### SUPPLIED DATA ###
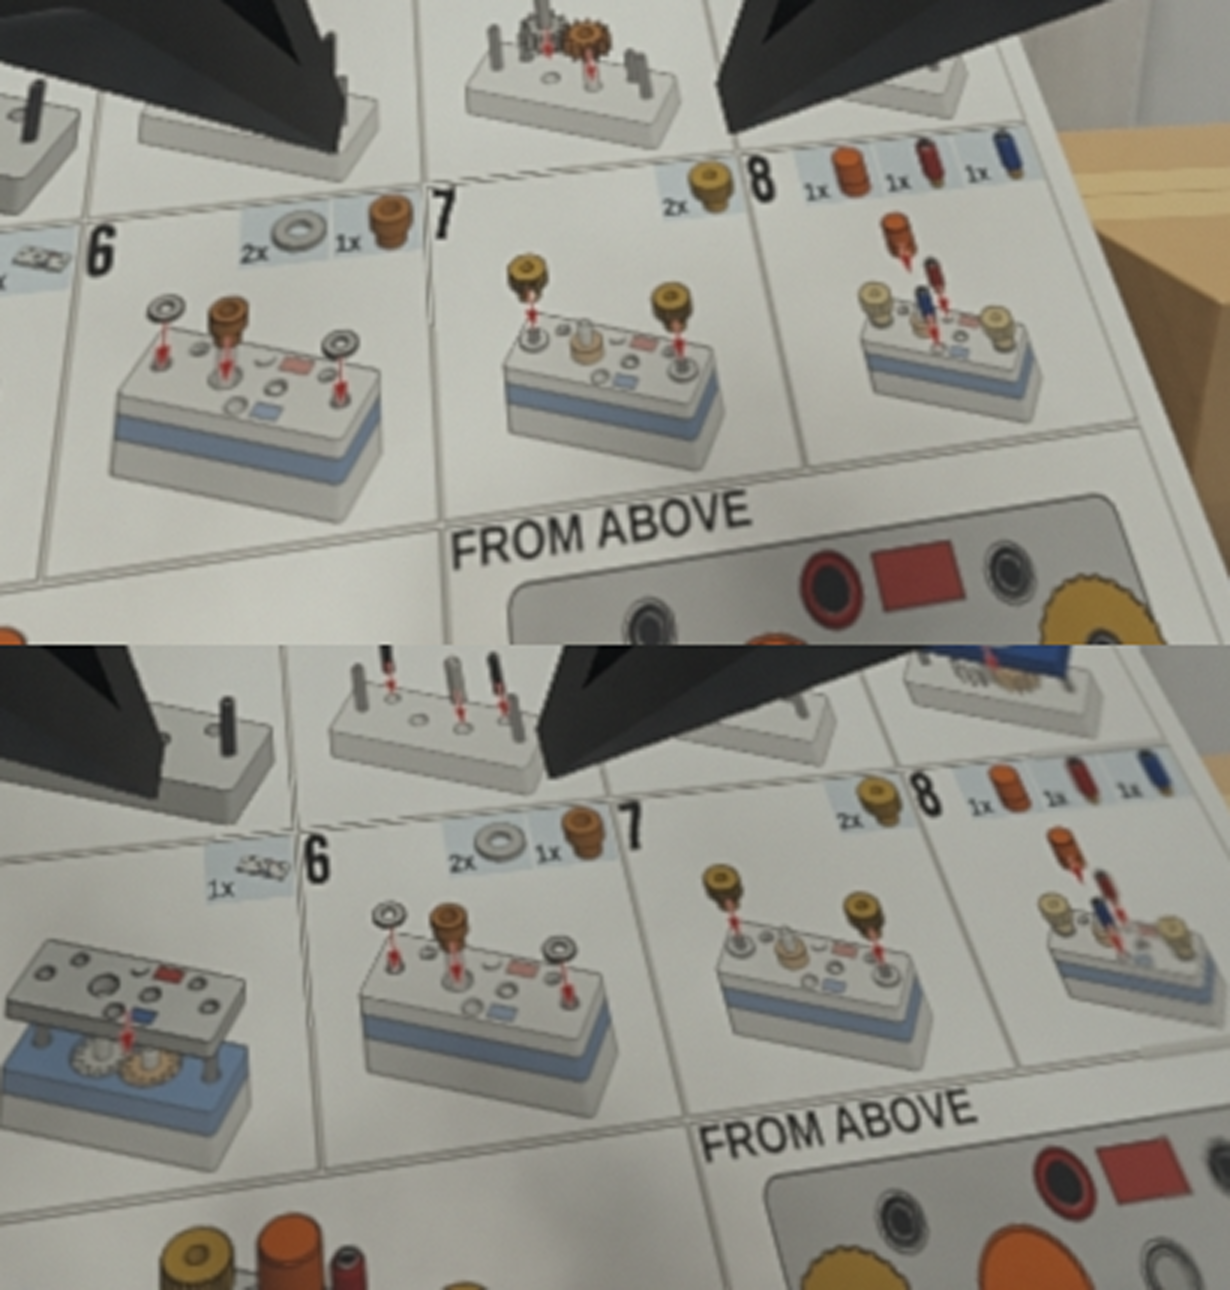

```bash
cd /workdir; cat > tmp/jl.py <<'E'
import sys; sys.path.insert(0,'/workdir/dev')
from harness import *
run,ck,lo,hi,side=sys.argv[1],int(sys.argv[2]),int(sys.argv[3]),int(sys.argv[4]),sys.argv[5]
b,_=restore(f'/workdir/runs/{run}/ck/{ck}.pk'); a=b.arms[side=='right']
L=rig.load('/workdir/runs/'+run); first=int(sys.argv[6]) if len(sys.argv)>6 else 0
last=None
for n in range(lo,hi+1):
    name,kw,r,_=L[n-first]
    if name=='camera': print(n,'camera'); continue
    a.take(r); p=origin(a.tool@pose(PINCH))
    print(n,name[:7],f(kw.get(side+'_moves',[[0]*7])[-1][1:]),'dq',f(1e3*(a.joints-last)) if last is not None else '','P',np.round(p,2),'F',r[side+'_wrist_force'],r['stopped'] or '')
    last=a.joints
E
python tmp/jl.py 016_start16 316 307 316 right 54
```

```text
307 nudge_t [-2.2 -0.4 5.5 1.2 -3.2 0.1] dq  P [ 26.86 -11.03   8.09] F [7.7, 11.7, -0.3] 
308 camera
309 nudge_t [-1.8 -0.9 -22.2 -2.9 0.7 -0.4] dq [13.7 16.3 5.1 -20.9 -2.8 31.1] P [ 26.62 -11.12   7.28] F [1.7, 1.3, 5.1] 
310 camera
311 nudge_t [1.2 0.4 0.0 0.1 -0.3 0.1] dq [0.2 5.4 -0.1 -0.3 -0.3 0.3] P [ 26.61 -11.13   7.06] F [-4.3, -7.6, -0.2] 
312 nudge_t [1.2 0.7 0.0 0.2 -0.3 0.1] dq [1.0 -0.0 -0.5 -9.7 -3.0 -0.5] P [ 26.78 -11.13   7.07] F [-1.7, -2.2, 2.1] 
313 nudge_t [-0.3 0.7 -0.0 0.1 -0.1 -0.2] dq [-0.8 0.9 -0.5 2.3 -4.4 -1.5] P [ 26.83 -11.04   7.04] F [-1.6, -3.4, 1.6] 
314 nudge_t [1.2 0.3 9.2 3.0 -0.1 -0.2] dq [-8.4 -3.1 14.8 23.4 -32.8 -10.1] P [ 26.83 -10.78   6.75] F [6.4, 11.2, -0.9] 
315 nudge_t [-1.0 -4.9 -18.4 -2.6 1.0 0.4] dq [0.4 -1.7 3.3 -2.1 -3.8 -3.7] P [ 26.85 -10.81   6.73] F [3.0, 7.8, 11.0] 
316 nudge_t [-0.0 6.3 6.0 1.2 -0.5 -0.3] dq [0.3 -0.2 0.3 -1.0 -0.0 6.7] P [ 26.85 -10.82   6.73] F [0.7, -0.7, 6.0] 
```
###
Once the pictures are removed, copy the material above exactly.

```bash
cd /workdir; cat > tmp/jl.py <<'E'
import sys; sys.path.insert(0,'/workdir/dev')
from harness import *
run,ck,lo,hi,side=sys.argv[1],int(sys.argv[2]),int(sys.argv[3]),int(sys.argv[4]),sys.argv[5]
b,_=restore(f'/workdir/runs/{run}/ck/{ck}.pk'); a=b.arms[side=='right']
L=rig.load('/workdir/runs/'+run); first=int(sys.argv[6]) if len(sys.argv)>6 else 0
last=None
for n in range(lo,hi+1):
    name,kw,r,_=L[n-first]
    if name=='camera': print(n,'camera'); continue
    a.take(r); p=origin(a.tool@pose(PINCH))
    print(n,name[:7],f(kw.get(side+'_moves',[[0]*7])[-1][1:]),'dq',f(1e3*(a.joints-last)) if last is not None else '','P',np.round(p,2),'F',r[side+'_wrist_force'],r['stopped'] or '')
    last=a.joints
E
python tmp/jl.py 016_start16 316 307 316 right 54
```

```text
307 nudge_t [-2.2 -0.4 5.5 1.2 -3.2 0.1] dq  P [ 26.86 -11.03   8.09] F [7.7, 11.7, -0.3] 
308 camera
309 nudge_t [-1.8 -0.9 -22.2 -2.9 0.7 -0.4] dq [13.7 16.3 5.1 -20.9 -2.8 31.1] P [ 26.62 -11.12   7.28] F [1.7, 1.3, 5.1] 
310 camera
311 nudge_t [1.2 0.4 0.0 0.1 -0.3 0.1] dq [0.2 5.4 -0.1 -0.3 -0.3 0.3] P [ 26.61 -11.13   7.06] F [-4.3, -7.6, -0.2] 
312 nudge_t [1.2 0.7 0.0 0.2 -0.3 0.1] dq [1.0 -0.0 -0.5 -9.7 -3.0 -0.5] P [ 26.78 -11.13   7.07] F [-1.7, -2.2, 2.1] 
313 nudge_t [-0.3 0.7 -0.0 0.1 -0.1 -0.2] dq [-0.8 0.9 -0.5 2.3 -4.4 -1.5] P [ 26.83 -11.04   7.04] F [-1.6, -3.4, 1.6] 
314 nudge_t [1.2 0.3 9.2 3.0 -0.1 -0.2] dq [-8.4 -3.1 14.8 23.4 -32.8 -10.1] P [ 26.83 -10.78   6.75] F [6.4, 11.2, -0.9] 
315 nudge_t [-1.0 -4.9 -18.4 -2.6 1.0 0.4] dq [0.4 -1.7 3.3 -2.1 -3.8 -3.7] P [ 26.85 -10.81   6.73] F [3.0, 7.8, 11.0] 
316 nudge_t [-0.0 6.3 6.0 1.2 -0.5 -0.3] dq [0.3 -0.2 0.3 -1.0 -0.0 6.7] P [ 26.85 -10.82   6.73] F [0.7, -0.7, 6.0] 
```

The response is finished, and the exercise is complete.